You are given an array ARR of N points in a 2-Dimensional grid. Your task is to find the maximum number of collinear points in the grid.

It is guaranteed that all the points in ARR are pairwise distinct.

For example:

ARR = [ (2,4), (4,8), (-1,2), (1,2) ]
Here answer is 3 as (1,2), (2,4), (4,8) lie on the same line.

Image

Note: Three points A, B, C are collinear if there exists a line that passes through all of them.

Detailed explanation ( Input/output format, Notes, Images )
Input Format: 
The first line of input contains an integer 'T' denoting the number of test cases to run. Then the test case follows.

The first line of each test case contains an integer 'N', the number of points in ARR.

The next 'N' lines of each test case contain two space-separated integers ‘X’ and ‘Y’ denoting the coordinates of the points in ARR.
Output Format: 
For each test case print an integer denoting the maximum number of collinear points.  

Output for each test case will be printed in a separate line.
Note: 
You don’t need to print anything. It has already been taken care of.
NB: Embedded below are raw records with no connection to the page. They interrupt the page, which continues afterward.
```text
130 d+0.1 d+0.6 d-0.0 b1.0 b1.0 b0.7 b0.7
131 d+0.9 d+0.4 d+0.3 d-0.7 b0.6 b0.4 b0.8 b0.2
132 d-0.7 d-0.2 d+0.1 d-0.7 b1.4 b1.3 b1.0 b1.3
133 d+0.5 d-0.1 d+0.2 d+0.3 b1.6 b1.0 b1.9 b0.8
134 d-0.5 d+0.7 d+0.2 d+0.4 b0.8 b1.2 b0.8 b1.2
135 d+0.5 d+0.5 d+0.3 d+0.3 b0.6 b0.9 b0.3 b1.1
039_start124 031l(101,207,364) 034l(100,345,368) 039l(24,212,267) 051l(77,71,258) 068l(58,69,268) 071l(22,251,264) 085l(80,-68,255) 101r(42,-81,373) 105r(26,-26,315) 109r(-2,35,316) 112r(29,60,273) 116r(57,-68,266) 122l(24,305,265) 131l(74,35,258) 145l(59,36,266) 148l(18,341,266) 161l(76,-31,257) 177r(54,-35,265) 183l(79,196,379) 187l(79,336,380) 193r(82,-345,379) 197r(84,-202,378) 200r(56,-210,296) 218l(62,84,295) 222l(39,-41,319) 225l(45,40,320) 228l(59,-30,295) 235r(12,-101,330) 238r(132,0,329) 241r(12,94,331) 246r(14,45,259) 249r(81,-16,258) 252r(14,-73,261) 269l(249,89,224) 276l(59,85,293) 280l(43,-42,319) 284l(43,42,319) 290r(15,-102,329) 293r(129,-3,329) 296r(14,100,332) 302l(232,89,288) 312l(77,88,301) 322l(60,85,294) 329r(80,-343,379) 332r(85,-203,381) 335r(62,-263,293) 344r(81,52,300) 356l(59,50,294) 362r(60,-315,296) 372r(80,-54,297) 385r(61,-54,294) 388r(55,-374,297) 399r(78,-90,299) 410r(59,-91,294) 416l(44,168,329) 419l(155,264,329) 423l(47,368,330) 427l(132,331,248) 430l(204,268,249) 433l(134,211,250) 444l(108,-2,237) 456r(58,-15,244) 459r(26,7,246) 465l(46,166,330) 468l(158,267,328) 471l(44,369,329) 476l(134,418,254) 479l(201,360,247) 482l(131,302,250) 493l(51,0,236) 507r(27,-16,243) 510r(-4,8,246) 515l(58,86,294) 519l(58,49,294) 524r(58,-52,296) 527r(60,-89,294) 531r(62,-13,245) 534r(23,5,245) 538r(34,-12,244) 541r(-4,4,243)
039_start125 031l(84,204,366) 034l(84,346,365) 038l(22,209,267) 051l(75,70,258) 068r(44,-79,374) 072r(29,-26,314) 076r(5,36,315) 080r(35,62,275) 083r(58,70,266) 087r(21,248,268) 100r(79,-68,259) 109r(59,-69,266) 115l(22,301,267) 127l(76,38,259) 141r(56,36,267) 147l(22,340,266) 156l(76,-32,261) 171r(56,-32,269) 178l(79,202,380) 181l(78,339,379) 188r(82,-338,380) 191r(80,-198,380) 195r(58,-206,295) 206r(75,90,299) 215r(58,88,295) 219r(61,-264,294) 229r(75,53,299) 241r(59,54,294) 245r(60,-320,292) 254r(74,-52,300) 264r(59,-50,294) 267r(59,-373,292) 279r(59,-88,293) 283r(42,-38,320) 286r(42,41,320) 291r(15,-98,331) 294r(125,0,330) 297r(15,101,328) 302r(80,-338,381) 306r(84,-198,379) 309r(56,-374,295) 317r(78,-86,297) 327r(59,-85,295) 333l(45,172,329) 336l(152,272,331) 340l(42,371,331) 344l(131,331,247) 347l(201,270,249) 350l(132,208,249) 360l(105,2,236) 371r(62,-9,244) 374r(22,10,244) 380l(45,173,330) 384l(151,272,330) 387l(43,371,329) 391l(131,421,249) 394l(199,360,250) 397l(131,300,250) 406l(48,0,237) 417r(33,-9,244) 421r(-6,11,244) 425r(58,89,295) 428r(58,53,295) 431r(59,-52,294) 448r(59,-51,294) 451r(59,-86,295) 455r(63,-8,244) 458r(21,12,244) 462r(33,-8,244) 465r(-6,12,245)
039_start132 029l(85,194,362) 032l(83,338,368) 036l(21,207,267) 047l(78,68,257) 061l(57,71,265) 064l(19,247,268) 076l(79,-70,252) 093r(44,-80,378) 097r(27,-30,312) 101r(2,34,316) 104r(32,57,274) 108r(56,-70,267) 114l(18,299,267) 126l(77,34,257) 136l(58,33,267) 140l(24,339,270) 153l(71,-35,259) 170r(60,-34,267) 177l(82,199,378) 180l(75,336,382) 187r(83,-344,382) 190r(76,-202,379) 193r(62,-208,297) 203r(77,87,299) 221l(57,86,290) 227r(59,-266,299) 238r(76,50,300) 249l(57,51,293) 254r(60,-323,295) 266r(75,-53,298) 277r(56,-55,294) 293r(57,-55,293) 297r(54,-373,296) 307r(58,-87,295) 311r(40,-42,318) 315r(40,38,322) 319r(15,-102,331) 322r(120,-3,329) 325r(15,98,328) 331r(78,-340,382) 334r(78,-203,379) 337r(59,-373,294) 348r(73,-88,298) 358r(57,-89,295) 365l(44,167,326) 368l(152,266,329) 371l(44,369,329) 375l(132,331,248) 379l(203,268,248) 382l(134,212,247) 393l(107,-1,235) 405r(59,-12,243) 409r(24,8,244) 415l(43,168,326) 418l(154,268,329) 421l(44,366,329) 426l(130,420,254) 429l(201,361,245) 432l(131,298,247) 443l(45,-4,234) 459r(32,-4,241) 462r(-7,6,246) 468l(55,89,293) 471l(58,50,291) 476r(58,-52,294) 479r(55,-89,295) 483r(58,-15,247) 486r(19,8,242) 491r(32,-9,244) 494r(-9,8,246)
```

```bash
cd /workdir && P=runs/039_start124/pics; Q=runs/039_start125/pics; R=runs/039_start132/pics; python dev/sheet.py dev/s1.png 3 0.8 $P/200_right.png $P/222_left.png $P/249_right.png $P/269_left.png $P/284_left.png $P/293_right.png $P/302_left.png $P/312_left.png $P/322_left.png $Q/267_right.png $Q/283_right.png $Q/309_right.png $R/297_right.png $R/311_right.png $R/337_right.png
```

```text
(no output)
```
Just implement the given function.
Constraints: 
1 <= T <= 5
1 <= N <= 2000
-10^9 <= X[i], Y[i] <= 10^9

All the points in ARR are pairwise distinct.

Time Limit: 1 sec
Sample Input 1:
2
2
1 2
1 1
4
0 2
0 6
0 -2
0 0
Sample Output 1:
2
4
Explanation For Sample Input 1:
For the first test case, two points are always collinear.

image 

For the second test case, all four points lie on Y-axis.

image

Sample Input 2:
2
1
0 0
6
-6 2
-2 -2
2 -6
6 -10
-4 4
0 8
Sample Output 2:
1
4
Explanation For Sample Input 2:
For the first test case, there is only one point given. So, answer is 1.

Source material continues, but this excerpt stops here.